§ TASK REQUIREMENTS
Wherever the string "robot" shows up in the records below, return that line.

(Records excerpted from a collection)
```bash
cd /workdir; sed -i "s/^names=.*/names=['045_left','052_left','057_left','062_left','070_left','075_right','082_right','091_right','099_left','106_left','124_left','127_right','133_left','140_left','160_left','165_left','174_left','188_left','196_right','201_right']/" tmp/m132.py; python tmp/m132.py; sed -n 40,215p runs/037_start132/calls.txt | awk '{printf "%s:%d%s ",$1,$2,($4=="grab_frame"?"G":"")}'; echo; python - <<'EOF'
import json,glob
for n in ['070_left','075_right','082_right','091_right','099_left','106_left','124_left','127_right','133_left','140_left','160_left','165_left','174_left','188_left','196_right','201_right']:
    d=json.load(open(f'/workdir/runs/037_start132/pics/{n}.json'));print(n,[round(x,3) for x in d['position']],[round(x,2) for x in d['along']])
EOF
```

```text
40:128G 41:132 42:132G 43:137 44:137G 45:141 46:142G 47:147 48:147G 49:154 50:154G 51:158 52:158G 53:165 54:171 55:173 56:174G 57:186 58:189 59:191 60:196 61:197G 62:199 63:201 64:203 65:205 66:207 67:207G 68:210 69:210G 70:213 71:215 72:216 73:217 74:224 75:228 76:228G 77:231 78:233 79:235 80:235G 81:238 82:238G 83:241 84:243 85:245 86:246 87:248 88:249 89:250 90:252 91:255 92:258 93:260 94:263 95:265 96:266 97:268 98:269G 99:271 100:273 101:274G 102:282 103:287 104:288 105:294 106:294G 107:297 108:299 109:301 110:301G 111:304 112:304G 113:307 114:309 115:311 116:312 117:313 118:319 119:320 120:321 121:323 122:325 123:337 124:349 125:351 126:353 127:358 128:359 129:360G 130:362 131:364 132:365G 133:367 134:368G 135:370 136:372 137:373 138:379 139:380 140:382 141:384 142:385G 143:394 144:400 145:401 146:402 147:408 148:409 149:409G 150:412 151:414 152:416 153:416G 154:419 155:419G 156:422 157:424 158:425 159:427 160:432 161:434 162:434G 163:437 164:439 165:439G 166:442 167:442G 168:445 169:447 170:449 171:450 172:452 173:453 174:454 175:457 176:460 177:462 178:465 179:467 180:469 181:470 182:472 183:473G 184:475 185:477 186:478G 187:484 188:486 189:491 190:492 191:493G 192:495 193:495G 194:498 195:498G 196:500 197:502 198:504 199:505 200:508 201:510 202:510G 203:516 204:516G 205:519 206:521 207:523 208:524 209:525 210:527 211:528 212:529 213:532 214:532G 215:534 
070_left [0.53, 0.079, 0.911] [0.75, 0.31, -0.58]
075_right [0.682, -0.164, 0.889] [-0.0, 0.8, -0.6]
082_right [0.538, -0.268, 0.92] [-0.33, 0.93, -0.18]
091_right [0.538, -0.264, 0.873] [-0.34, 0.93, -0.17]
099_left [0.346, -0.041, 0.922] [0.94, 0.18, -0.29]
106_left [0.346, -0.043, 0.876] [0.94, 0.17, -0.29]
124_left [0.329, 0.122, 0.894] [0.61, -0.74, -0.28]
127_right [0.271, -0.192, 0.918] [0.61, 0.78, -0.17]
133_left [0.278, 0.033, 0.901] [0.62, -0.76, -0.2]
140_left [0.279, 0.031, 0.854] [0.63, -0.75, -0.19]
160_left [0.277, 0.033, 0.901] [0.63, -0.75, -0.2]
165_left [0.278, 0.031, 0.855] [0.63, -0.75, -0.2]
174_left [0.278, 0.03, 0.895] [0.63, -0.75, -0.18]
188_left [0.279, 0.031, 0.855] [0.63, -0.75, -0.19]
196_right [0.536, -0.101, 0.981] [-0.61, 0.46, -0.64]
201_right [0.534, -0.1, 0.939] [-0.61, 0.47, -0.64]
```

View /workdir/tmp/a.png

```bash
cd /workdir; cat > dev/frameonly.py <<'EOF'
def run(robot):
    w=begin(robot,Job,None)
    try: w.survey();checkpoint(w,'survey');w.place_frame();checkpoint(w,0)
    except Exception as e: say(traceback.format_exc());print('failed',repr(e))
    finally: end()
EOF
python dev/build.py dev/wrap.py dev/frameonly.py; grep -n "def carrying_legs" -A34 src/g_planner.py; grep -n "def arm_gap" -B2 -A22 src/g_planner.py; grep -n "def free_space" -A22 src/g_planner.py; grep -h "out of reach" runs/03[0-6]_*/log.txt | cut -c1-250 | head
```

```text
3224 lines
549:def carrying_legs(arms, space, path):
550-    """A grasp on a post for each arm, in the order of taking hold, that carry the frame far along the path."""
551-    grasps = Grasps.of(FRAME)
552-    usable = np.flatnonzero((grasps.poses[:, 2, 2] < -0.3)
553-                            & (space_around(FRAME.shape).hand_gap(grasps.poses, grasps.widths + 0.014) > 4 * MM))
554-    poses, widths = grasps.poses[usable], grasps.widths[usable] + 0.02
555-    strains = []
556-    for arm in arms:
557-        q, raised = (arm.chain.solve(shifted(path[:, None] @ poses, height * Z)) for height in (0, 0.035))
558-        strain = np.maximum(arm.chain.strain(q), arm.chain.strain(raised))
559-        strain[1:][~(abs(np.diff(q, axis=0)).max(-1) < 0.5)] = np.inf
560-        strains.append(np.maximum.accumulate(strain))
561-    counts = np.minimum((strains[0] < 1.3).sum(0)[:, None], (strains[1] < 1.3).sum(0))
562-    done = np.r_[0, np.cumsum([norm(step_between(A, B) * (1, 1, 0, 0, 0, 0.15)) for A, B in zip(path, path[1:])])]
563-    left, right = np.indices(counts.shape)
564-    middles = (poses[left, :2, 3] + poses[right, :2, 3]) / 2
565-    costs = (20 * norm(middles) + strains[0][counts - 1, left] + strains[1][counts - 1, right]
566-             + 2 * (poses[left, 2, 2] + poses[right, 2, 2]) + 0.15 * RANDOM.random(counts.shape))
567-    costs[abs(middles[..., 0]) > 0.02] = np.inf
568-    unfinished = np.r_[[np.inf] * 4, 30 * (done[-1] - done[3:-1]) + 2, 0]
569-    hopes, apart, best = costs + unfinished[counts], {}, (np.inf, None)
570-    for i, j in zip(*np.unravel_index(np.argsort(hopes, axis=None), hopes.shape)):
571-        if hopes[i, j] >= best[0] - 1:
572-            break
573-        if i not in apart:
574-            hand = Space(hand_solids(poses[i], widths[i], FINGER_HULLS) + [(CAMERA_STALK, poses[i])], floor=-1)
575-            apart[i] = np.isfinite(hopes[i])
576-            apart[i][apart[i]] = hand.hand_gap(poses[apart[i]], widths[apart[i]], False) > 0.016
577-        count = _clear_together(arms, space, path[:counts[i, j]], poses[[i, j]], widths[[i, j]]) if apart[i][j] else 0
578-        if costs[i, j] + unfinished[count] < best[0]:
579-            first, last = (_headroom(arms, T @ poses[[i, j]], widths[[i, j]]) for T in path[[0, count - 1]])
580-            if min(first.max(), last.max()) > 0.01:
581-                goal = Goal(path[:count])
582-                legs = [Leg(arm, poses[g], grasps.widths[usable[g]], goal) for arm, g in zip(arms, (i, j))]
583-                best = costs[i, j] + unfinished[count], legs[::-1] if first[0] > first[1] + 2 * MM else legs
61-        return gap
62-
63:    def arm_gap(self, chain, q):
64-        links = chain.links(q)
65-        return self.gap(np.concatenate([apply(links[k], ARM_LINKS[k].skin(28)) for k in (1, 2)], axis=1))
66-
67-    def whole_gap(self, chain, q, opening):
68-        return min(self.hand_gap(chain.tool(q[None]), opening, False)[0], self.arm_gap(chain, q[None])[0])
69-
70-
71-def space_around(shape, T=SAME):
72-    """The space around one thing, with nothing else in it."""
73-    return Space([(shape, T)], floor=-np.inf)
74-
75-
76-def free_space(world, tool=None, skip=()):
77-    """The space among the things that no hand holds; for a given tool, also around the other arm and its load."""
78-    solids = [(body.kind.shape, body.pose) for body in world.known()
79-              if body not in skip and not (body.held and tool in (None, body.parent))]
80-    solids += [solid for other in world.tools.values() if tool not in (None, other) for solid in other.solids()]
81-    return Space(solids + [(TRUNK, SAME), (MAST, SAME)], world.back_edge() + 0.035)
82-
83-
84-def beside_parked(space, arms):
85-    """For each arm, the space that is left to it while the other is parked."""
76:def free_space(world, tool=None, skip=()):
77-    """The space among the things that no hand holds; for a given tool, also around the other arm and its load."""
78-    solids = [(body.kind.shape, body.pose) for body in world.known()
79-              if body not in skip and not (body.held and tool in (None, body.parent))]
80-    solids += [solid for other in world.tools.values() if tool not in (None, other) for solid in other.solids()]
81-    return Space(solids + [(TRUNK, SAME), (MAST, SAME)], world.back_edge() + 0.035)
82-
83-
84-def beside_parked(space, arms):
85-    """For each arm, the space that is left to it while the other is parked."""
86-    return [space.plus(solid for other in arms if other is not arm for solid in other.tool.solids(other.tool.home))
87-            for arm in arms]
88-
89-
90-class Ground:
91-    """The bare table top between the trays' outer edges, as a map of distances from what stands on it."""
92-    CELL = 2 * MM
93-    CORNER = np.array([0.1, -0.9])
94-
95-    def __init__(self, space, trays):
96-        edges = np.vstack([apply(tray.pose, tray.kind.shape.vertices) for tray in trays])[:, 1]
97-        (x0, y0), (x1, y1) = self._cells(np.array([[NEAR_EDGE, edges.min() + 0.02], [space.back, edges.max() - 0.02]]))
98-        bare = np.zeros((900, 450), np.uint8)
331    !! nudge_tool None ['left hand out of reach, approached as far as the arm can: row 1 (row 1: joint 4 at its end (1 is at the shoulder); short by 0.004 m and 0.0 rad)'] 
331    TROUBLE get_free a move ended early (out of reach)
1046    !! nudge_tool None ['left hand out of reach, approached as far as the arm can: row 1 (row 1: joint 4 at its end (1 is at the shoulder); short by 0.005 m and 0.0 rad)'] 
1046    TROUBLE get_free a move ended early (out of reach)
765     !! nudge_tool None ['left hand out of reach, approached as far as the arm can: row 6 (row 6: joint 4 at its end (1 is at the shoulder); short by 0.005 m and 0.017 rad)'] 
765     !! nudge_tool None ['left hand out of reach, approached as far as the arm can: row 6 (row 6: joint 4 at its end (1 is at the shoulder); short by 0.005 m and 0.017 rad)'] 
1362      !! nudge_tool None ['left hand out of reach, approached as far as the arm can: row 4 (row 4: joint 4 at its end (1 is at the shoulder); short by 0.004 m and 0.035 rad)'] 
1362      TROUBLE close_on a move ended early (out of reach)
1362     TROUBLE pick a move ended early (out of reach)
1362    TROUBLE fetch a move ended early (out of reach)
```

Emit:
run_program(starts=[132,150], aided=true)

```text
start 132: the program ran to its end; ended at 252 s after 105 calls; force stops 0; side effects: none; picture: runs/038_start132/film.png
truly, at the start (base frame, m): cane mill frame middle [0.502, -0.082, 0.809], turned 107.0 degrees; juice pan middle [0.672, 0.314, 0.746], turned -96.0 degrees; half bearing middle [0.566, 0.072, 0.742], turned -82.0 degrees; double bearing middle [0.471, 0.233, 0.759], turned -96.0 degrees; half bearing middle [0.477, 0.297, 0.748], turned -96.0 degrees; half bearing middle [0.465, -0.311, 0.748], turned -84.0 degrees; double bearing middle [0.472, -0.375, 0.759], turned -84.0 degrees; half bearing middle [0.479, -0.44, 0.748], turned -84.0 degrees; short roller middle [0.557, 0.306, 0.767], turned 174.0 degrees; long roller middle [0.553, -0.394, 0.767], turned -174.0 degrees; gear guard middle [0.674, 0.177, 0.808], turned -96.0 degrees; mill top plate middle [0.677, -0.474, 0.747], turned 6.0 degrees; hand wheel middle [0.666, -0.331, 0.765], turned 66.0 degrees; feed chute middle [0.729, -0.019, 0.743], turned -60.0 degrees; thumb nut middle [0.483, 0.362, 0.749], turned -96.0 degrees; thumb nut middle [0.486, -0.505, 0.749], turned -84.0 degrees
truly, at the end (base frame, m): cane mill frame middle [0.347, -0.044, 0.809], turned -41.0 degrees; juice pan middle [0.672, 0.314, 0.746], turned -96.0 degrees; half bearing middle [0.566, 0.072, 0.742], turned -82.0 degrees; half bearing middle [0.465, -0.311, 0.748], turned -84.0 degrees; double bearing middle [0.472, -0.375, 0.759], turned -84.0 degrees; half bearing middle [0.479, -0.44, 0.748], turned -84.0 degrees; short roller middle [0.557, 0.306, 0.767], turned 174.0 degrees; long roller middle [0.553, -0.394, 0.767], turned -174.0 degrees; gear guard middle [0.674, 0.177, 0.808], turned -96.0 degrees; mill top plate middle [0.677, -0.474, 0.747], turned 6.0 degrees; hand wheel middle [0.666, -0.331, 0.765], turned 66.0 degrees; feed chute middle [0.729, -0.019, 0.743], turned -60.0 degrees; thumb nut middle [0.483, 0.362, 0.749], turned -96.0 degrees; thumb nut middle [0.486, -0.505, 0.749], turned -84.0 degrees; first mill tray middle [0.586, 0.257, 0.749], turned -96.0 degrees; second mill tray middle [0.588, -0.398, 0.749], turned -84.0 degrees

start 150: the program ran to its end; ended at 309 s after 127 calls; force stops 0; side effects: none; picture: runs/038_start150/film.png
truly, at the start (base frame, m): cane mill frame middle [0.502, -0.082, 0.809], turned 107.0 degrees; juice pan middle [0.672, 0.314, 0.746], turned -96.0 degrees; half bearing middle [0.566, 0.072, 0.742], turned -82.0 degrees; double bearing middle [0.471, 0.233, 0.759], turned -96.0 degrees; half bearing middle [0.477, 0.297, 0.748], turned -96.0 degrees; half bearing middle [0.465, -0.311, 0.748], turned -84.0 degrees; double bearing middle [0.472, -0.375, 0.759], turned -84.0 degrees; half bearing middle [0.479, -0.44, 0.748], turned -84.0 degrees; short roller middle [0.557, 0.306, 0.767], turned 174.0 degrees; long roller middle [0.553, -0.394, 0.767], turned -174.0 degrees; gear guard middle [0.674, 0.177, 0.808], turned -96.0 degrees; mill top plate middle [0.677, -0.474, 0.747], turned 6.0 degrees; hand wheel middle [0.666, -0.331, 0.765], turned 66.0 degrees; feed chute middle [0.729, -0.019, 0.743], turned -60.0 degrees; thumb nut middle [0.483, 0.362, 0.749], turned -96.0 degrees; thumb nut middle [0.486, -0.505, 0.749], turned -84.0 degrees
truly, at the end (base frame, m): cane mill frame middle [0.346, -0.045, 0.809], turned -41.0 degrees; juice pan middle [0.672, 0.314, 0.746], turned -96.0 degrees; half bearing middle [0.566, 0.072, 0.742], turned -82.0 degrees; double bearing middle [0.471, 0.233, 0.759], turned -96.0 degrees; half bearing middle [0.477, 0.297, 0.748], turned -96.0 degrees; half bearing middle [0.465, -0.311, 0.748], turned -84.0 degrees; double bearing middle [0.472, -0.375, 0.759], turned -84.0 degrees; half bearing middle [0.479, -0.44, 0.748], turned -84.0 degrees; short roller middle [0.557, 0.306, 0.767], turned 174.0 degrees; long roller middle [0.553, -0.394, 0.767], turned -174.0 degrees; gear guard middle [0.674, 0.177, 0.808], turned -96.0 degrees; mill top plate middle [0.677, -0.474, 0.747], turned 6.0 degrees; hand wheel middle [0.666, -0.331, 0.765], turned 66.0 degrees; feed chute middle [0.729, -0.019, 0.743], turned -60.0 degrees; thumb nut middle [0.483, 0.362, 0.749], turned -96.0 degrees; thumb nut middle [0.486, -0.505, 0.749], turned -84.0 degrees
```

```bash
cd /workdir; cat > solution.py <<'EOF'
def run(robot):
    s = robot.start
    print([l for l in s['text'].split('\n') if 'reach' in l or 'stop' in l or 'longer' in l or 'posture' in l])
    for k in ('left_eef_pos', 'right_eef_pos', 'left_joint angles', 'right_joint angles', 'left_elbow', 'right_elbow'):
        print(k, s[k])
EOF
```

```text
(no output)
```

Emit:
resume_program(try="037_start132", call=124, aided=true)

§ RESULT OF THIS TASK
def run(robot):
    w=begin(robot,Job,None)
def run(robot):
    s = robot.start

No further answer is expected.